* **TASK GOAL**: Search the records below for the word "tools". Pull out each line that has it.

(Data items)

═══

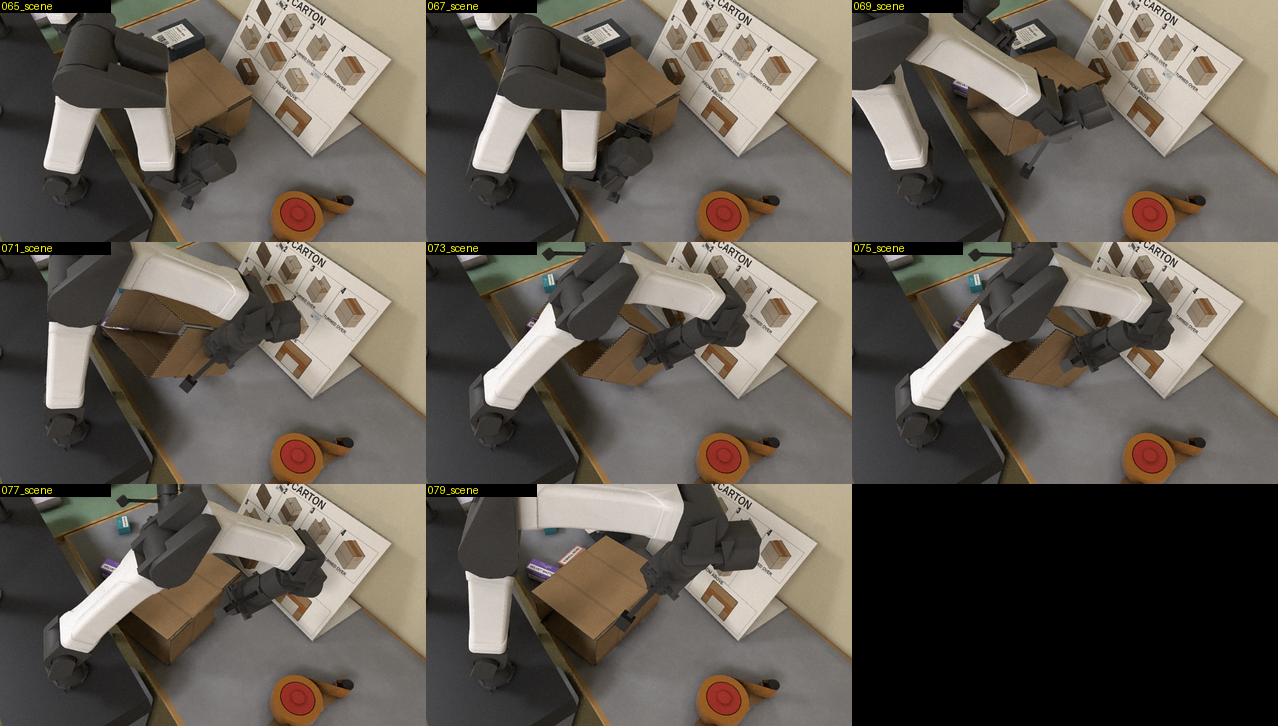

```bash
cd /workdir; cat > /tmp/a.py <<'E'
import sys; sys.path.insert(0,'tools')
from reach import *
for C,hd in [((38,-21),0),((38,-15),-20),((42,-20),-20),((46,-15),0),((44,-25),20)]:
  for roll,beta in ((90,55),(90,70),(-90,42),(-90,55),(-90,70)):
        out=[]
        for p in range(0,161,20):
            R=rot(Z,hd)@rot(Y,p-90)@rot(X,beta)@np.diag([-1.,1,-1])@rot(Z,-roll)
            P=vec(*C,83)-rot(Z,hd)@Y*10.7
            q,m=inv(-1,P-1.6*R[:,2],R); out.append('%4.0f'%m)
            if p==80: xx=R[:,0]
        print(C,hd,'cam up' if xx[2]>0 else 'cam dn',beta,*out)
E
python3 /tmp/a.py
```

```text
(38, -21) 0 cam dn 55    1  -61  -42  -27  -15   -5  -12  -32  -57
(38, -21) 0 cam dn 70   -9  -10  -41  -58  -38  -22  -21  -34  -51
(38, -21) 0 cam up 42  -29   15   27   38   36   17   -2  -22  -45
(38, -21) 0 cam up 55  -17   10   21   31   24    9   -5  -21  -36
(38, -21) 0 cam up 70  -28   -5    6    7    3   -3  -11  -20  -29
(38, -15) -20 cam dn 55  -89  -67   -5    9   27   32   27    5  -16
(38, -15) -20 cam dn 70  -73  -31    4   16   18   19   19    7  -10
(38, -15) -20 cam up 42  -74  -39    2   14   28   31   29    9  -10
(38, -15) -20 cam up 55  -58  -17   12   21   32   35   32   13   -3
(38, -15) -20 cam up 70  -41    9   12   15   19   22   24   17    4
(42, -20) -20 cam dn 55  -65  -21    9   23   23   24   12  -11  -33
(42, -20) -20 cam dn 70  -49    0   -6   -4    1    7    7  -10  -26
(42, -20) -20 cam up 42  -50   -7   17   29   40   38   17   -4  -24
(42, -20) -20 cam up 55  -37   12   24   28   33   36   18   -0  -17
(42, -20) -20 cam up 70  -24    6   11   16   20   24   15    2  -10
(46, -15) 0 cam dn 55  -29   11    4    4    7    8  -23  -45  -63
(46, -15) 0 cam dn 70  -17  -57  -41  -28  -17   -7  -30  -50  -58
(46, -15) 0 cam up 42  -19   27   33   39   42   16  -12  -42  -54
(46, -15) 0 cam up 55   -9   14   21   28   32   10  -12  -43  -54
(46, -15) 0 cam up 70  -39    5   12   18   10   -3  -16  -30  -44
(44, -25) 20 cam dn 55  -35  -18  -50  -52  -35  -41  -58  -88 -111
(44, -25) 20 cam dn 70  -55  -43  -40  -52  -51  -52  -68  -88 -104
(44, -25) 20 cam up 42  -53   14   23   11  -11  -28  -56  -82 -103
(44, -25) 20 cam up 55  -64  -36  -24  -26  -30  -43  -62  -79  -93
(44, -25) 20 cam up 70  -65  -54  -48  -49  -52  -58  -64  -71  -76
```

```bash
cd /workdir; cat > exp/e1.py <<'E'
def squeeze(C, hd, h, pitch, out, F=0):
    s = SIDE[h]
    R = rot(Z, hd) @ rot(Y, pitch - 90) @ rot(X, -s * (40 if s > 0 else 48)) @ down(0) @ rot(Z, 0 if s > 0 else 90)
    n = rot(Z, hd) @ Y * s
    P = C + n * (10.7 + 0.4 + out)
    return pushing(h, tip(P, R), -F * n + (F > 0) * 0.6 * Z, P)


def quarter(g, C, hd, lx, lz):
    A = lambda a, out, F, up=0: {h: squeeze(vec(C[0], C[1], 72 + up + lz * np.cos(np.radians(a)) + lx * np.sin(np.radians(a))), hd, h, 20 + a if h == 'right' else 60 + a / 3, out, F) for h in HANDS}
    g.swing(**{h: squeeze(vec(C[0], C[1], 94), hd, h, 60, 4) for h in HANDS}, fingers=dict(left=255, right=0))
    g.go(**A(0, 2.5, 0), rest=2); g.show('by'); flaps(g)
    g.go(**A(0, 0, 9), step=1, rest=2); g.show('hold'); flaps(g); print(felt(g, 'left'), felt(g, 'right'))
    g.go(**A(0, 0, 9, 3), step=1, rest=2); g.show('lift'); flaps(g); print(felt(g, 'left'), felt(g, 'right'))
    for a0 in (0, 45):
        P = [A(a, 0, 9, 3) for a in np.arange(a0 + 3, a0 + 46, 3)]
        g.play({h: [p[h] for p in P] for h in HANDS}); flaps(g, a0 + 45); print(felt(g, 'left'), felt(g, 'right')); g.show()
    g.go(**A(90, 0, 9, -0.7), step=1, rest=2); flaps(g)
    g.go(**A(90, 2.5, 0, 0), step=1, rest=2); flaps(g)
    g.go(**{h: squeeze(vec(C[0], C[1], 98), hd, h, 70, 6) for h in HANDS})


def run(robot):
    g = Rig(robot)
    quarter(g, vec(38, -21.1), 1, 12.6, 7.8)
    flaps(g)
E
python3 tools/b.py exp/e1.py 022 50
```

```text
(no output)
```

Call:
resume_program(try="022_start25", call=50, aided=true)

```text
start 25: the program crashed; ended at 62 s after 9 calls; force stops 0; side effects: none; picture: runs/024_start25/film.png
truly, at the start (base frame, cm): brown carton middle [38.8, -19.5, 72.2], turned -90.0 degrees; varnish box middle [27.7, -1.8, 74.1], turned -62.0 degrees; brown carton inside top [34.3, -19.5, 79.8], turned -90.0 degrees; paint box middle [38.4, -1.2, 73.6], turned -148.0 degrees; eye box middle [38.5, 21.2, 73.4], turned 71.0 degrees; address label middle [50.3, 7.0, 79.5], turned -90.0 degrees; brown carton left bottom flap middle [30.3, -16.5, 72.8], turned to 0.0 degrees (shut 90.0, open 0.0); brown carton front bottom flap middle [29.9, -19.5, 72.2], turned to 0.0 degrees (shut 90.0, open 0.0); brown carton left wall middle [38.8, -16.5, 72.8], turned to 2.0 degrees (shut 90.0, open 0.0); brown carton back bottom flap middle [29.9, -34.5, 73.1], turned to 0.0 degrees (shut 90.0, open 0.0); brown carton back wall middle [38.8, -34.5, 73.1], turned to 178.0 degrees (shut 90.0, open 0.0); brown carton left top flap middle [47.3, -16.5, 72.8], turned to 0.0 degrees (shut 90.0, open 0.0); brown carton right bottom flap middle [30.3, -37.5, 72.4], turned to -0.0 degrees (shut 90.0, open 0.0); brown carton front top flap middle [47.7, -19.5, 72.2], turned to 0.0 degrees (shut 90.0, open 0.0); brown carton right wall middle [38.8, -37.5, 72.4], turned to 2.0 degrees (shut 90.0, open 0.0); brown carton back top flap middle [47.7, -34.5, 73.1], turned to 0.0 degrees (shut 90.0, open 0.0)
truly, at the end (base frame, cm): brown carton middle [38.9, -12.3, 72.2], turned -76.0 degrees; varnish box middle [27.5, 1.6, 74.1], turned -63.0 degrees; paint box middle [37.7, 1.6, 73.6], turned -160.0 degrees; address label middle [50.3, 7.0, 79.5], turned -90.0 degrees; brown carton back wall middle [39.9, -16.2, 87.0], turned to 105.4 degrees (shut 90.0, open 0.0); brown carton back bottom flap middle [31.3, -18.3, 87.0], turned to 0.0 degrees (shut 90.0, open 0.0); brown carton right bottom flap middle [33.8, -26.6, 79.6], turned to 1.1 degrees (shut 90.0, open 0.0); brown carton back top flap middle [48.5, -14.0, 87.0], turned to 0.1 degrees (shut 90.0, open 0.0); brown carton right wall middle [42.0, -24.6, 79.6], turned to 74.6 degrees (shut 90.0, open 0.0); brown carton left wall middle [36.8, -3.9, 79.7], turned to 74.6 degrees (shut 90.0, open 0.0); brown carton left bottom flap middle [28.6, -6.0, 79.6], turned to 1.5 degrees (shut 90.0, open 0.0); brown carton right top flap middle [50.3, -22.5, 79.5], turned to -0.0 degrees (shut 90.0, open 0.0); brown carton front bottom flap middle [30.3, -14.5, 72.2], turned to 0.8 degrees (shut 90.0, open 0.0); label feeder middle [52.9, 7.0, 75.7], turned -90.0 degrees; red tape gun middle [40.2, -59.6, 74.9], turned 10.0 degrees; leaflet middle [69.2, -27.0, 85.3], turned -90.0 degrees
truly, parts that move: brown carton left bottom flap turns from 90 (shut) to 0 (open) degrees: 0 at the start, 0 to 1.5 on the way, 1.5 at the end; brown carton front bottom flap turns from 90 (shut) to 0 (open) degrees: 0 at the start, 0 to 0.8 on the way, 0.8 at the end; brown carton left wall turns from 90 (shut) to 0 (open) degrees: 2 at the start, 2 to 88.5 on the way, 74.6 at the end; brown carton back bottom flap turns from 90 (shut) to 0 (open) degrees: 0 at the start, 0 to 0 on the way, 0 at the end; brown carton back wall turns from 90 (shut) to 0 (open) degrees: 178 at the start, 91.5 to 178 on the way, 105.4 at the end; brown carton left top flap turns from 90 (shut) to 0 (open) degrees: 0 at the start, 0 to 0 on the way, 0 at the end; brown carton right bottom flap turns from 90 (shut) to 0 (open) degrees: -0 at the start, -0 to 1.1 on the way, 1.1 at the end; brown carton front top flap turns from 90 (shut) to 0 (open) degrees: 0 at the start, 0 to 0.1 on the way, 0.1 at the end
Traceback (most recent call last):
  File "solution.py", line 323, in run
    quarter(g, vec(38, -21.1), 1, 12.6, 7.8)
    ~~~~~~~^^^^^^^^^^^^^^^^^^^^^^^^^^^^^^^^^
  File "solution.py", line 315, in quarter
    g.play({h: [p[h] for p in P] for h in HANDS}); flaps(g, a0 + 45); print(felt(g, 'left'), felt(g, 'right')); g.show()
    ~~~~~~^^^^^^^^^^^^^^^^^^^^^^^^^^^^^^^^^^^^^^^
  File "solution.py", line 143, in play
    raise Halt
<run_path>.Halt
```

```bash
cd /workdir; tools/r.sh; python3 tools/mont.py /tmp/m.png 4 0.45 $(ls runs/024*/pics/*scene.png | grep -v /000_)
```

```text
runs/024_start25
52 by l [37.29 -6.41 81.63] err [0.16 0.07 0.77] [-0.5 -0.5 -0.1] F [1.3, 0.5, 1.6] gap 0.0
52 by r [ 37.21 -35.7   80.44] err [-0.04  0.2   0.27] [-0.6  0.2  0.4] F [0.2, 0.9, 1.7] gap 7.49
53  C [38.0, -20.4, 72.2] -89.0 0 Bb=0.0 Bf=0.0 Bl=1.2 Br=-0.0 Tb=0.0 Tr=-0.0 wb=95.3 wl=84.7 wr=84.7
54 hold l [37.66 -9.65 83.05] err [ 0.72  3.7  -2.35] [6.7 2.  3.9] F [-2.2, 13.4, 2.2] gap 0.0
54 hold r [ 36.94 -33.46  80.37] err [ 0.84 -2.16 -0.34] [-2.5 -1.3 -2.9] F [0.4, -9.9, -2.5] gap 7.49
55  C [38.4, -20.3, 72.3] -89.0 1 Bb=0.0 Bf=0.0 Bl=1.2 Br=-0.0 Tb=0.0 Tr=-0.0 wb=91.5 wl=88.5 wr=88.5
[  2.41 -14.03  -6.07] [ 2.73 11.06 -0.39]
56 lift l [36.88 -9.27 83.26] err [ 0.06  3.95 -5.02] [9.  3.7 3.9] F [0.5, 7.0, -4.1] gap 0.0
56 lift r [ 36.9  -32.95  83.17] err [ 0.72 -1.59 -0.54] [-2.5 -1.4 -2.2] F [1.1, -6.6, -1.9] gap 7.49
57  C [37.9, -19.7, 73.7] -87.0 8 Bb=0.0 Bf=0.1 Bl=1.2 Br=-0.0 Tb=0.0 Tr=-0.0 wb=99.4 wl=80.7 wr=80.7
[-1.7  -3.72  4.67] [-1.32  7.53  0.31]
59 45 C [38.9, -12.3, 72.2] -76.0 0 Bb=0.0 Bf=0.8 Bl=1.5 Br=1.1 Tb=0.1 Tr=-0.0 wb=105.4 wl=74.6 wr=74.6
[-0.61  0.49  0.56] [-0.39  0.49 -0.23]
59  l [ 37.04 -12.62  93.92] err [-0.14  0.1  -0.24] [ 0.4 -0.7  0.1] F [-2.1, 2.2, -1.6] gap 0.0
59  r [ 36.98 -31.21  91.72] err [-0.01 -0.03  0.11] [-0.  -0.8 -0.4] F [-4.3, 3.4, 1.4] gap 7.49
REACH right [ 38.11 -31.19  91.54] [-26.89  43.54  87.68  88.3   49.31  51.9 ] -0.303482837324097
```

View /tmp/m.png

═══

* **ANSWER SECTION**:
import sys; sys.path.insert(0,'tools')
python3 tools/b.py exp/e1.py 022 50
cd /workdir; tools/r.sh; python3 tools/mont.py /tmp/m.png 4 0.45 $(ls runs/024*/pics/*scene.png | grep -v /000_)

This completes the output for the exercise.